El auto apenas había llegado a la puerta del negocio de su tía cuando Elena escuchó los gritos y lamentos de una anciana.
Frunció el ceño, bajó del vehículo y, al acercarse, se dio cuenta de que la mujer en cuclillas frente a la entrada era la ex suegra de su tía, Sylvia Ortega.
La escuchó maldecir a viva voz:
—¡Carmen, eres una desalmada! ¡Tú y mi hijo estuvieron casados! Cuando se divorciaron, lo dejaste en la calle, te quedaste con la casa y el dinero. ¡Y ahora que mi hijo tuvo un accidente, te lavas las manos! Si no quieres hacerte cargo de él, me parece bien, ¡pero Ariadna lleva nuestra sangre! ¡Ella tiene que regresar con la familia Silva para cuidar a mi hijo y mantenerlo en su vejez!

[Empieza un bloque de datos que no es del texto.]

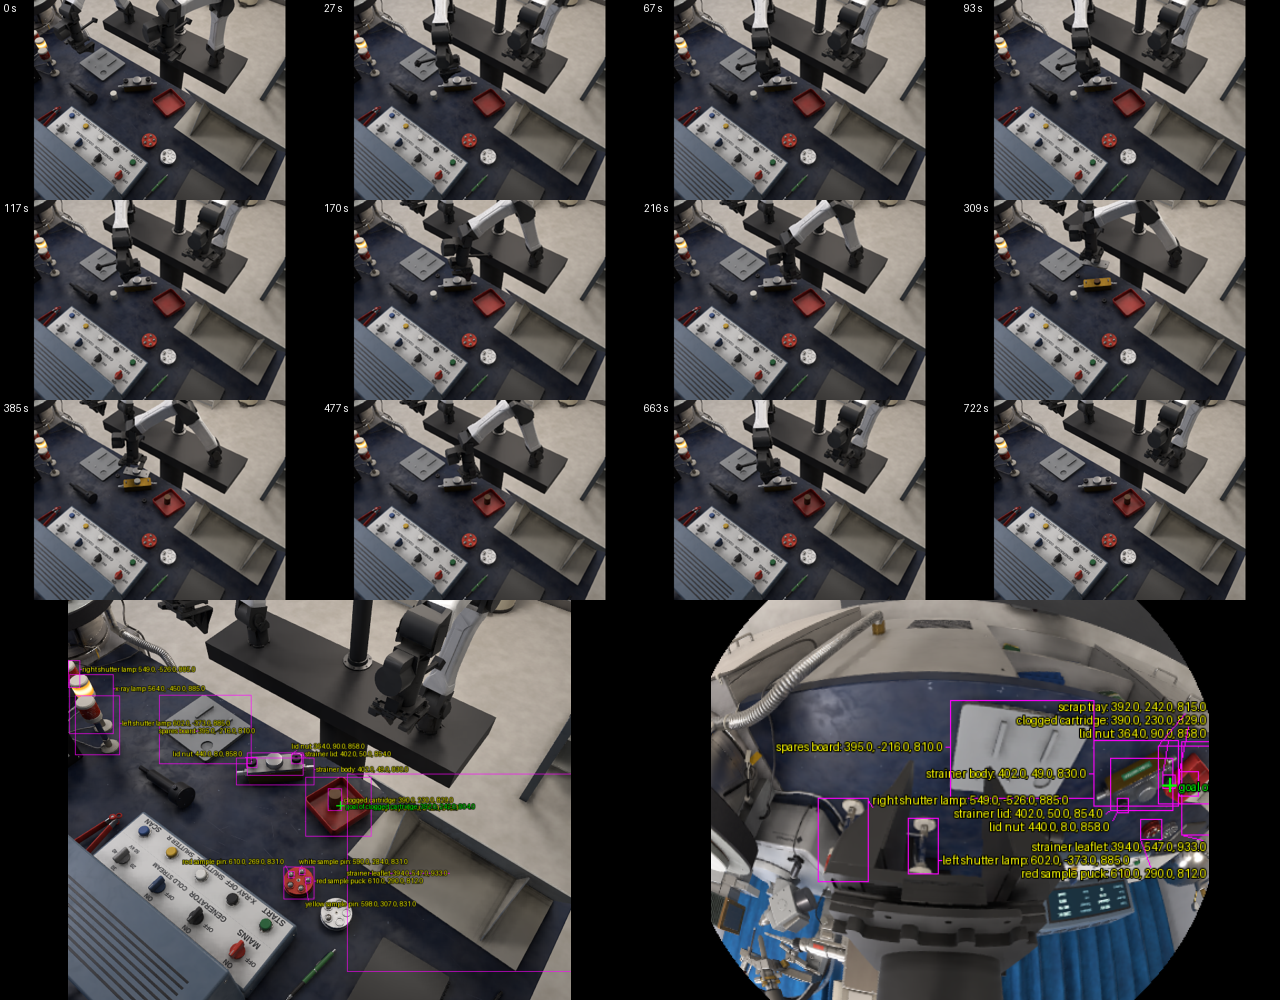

Carmen soltó una carcajada fría. Sin importarle el qué dirán, alzó la voz frente a todos los vecinos curiosos:
—Para que vean lo sinvergüenzas que son esta mujer y su hijo. Cuando me engatusaron para casarme con la familia Silva, no me dieron ni un centavo, ni siquiera hubo anillo. Después de dar a luz, madre e hijo me despreciaron porque tuve una niña. No me ayudaron en nada, me obligaron a renunciar a mi trabajo para quedarme en casa y apenas me daban mil pesos al mes para el gasto. En ese entonces yo era joven, no tuve el valor de divorciarme de inmediato y traje a mi madre para que me ayudara. Mi mamá se encargaba de la casa y de la niña, mientras yo salía a trabajar para mantenernos. Mi exesposo, con la excusa de que yo ya tenía sueldo, dejó de darme un solo peso. Luego, cuando compramos la casa, pagamos el enganche a medias y la hipoteca también. Pero durante esos años, él siempre decía que andaba corto de dinero, así que terminé pagando la hipoteca yo sola.
Hizo una pausa, respirando con dificultad por el coraje.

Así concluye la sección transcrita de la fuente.